A song on the soundtrack that benefited from critical acclaim was "Upset Stomach", written and performed by Stevie Wonder. It also marked the return of Willie Hutch to Motown with the song "The Glow". Charlene performed the song "Fire" for the soundtrack. The score was composed by Misha Segal. The love theme song called "First Time on a Ferris Wheel" was also composed by Segal with lyrics by Harriet Schock and performed by Smokey Robinson and Syreeta.

== Reception ==
The film's total gross is reported as $33 million against a production budget of $10 million.
 Metacritic, which uses a weighted average, assigned the a score of 59 out of 100, based on 9 critics, indicating "mixed or average" reviews.

Neil Gaiman reviewed The Last Dragon for Imagine magazine, writing, "Will black Kung Fu whiz 'Bruce' Leroy find The Master, defeat wicked Eddie Arcadian, beat Sho-Nuff ('The Shogun of Harlem'), rescue the lovely Laura (Vanity), outsmart the jive-talking Chinese fortune-cookie people, and learn how to get down and boogie? Very probably."

In 2002, a paper in the Journal of Asian American Studies applauded the strong character development of the black hero Leroy, who reverses the stereotype of the typical Asian in an action film. The hero, while learning from an Asian Zen master (Thomas Ikeda), learns to use his internal strength and aura to overcome obstacles.

== In popular culture ==

In the LMFAO song "Sexy and I Know It" from their 2011 album Sorry for Party Rocking, rapper Redfoo references having "The Glow" and Bruce Leeroy. Redfoo is the son of music executive Berry Gordy, who also produced The Last Dragon.
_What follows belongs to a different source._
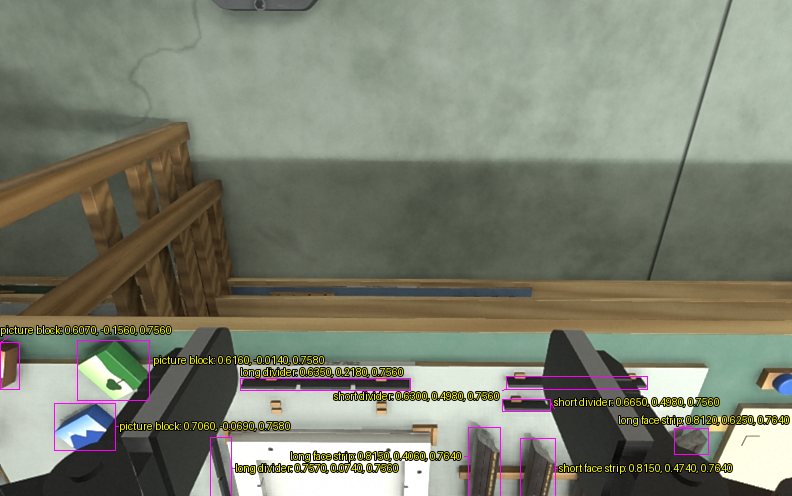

Schoolboy Q references Bruce Leeroy and the glow during his feature on the Gorillaz song "Pac-Man" from their 2020 album Song Machine, Season One: Strange Timez.

As Little Movie Moments notes on their eponymous blog, "In the movie Raya and the Last Dragon (2021), Sisu says 'I got the glow!' which is a shout out to the movie The Last Dragon (1985)".